Experts Say This One Habit Kills Engineers’ Productivity

Refrain from doing this habit and engineers will have a far more productive work day.


Many engineering companies today communicate through email. This tool, which comprises a large percentage of the total traffic over the Internet, is helpful in sending and receiving information, giving instructions, and asking questions, among others, far more convenient and faster than workplace memorandums especially in the modern age. It is a great alternative to meetings to which does not require engineers to be physically present in one place.

But according to productivity experts, email is an everyday task which drains productivity. Especially when engineers open them at the wrong time and write them without putting much thought into it.

In a report by Forbes, it said that 66% of respondents in a productivity study said they check their inboxes first thing in the morning. The thought of productivity experts on this? That this can prove to be a major pitfall.

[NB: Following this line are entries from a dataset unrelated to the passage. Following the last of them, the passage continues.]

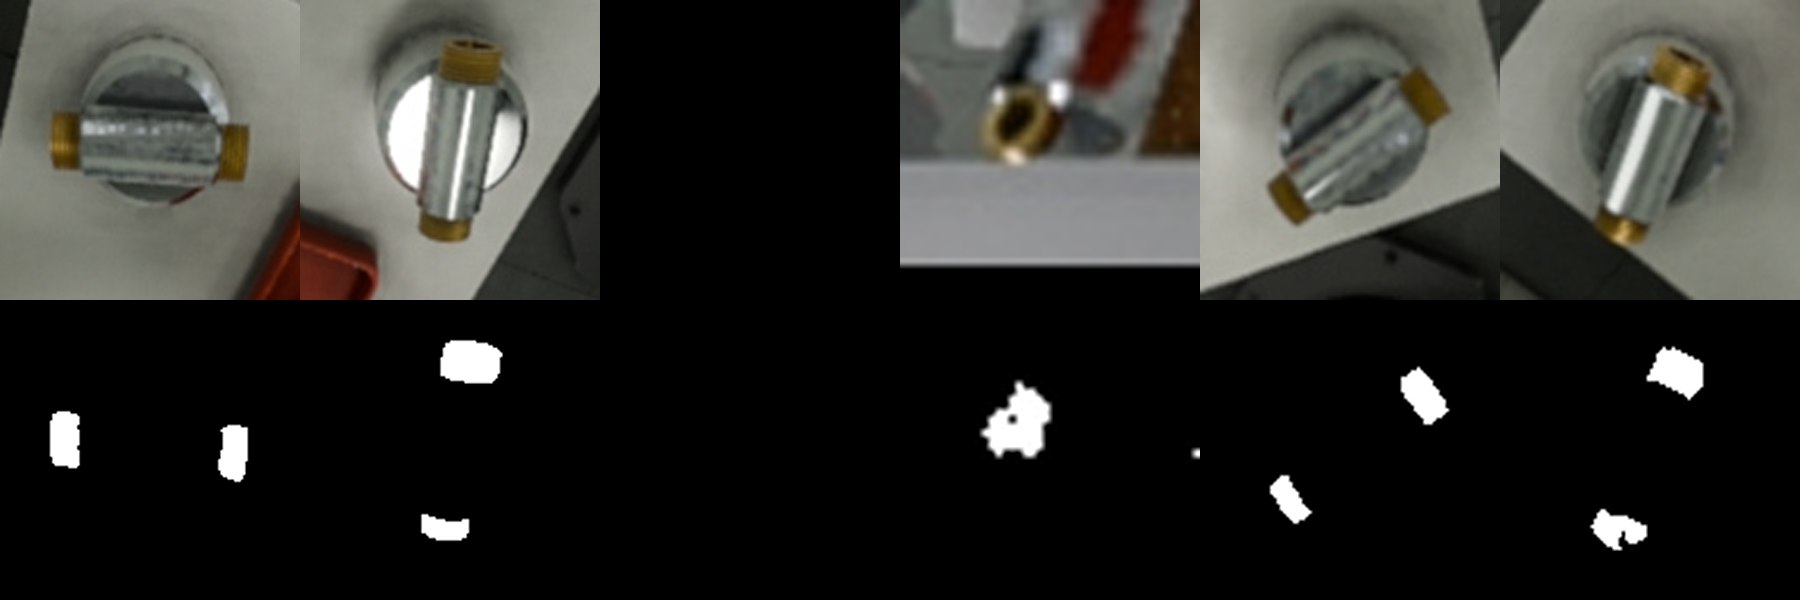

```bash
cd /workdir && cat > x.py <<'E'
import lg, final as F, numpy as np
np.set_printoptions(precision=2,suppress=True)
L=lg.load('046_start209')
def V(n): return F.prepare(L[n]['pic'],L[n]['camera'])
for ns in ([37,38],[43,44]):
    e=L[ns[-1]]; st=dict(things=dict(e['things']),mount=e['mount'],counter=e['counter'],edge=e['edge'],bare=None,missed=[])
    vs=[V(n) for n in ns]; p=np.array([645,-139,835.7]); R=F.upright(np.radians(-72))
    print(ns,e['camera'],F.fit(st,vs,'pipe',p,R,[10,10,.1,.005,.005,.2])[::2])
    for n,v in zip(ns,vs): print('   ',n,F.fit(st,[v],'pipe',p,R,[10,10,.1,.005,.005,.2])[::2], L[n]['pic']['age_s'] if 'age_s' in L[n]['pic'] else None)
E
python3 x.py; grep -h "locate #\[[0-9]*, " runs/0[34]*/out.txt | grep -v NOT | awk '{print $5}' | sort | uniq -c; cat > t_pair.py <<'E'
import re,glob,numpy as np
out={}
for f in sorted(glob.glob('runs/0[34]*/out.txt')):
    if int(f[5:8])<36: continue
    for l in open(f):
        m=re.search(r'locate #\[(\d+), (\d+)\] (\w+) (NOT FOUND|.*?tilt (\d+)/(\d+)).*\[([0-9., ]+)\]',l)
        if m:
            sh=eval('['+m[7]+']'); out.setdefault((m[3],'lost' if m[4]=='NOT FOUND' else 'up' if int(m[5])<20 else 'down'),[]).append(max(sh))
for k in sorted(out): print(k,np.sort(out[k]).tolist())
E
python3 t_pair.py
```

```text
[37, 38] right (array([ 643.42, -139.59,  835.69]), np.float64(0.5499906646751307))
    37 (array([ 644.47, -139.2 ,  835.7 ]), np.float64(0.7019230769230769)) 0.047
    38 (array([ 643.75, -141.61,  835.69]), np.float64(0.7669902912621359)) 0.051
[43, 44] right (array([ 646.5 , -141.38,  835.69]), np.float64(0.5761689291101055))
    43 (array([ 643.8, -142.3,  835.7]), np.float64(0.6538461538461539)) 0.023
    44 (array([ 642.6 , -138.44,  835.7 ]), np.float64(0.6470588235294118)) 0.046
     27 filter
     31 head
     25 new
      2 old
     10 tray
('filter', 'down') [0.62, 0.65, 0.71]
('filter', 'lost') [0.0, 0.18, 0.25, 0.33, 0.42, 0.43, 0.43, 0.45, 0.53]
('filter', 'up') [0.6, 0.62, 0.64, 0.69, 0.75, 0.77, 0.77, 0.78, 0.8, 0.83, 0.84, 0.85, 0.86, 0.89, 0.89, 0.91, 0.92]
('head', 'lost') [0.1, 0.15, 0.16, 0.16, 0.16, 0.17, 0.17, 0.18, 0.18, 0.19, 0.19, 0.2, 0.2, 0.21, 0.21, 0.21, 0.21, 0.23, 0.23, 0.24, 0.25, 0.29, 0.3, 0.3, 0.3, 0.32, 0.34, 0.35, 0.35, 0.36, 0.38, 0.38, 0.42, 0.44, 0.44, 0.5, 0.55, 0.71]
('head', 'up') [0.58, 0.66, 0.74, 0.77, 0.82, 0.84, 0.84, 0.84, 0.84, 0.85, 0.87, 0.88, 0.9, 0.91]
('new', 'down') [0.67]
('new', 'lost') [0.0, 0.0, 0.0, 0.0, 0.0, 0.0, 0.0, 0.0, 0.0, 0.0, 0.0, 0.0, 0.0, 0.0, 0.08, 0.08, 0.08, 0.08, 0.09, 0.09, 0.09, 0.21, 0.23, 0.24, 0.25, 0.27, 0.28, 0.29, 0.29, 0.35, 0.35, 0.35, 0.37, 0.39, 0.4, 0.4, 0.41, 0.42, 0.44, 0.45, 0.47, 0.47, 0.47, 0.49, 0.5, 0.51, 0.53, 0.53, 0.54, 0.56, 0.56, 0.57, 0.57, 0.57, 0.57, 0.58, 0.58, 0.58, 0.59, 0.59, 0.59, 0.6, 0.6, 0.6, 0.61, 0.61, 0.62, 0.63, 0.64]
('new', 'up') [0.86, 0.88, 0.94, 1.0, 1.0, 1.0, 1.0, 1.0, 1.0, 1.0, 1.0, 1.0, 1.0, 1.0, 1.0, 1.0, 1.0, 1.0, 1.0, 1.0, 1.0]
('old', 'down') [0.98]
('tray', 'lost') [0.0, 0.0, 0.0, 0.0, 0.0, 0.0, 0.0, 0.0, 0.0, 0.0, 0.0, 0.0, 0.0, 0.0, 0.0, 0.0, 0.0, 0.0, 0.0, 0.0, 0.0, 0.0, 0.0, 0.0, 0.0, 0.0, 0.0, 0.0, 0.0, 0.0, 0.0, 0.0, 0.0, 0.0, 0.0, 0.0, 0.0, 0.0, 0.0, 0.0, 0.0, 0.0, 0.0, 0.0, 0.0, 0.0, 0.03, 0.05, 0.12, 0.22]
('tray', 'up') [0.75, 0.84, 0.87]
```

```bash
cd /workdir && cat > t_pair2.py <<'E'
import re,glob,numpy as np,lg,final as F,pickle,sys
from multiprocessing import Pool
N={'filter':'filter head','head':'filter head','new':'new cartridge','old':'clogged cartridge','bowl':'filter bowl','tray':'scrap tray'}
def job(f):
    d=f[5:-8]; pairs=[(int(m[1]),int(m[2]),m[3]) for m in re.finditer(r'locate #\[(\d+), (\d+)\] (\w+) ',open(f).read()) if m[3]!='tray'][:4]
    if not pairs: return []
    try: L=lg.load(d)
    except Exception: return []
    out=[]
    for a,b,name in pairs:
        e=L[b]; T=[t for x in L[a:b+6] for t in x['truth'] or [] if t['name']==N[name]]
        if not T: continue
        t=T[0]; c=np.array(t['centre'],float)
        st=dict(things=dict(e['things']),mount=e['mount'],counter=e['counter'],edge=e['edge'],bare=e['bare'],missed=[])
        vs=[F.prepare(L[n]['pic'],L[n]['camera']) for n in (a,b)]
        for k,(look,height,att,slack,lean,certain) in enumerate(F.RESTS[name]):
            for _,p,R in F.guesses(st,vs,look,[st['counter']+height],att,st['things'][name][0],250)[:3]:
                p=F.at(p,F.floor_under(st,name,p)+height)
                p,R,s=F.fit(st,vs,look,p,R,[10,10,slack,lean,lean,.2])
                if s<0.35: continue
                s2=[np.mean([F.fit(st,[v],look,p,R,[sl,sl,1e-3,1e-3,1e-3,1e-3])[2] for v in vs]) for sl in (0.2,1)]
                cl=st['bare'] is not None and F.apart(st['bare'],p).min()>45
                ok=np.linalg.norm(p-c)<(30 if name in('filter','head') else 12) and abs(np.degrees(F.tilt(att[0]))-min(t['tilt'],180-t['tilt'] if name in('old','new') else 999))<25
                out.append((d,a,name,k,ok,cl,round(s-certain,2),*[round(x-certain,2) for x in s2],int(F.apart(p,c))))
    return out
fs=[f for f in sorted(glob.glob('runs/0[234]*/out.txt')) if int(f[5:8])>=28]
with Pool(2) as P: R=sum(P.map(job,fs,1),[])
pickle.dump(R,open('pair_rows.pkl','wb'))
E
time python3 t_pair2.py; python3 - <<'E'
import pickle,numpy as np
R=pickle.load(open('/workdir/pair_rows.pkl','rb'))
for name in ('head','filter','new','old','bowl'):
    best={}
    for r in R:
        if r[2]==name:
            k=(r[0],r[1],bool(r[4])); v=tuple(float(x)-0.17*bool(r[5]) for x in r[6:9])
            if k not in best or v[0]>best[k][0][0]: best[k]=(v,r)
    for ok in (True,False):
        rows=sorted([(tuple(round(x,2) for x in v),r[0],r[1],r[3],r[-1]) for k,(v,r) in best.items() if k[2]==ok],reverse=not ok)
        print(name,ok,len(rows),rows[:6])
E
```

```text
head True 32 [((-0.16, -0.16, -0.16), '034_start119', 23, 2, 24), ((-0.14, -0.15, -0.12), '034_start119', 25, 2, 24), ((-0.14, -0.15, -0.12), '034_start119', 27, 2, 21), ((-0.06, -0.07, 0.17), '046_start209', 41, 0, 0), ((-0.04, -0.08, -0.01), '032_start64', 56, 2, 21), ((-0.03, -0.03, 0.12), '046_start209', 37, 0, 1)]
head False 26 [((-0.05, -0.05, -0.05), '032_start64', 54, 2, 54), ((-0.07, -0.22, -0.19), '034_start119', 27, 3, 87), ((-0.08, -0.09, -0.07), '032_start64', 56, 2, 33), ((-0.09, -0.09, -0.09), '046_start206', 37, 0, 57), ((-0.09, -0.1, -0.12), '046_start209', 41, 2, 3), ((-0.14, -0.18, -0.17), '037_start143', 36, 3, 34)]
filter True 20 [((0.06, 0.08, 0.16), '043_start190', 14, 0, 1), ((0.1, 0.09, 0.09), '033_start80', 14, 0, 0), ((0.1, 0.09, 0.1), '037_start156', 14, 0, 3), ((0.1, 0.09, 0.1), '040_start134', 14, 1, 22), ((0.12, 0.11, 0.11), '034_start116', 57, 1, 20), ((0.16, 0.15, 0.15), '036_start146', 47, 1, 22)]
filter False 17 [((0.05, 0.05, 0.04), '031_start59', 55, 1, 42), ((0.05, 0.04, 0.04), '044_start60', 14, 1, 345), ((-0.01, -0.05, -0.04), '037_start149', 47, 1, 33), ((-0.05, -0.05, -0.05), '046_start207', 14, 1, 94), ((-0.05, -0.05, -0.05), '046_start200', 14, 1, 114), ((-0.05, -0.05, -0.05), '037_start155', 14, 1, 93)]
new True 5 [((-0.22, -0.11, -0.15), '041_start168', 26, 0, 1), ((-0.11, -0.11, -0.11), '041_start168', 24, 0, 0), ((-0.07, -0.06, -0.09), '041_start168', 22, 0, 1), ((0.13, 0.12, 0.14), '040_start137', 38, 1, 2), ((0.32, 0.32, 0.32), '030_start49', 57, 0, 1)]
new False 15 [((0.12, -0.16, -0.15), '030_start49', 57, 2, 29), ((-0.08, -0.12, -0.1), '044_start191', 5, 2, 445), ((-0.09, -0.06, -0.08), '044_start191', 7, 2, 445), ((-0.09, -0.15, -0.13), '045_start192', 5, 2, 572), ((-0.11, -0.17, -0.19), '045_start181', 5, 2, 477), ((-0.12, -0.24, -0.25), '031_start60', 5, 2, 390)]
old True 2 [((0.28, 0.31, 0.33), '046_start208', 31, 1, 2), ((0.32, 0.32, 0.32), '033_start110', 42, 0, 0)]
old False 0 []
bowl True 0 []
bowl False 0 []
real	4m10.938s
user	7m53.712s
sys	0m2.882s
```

“Your inbox is everyone else’s to do list for you, aligned to their goals and objectives, not necessarily your goals and objectives,” said author Carson Tate in an interview with Business Insider. She wrote the book “Work Simply: Embracing the Power of Your Personal Productivity Style.”

She added, “You are sacrificing one of the most productive periods of your day, the start, when you are fresh, alert, and not yet mentally fatigued to react to what everyone else wants from you versus using your focused energy to advance your goals.”

Tate recommended that you can allot some time at the end of the day for emails. Engineers who have a morning relationship with emails should really consider making that an afternoon affair.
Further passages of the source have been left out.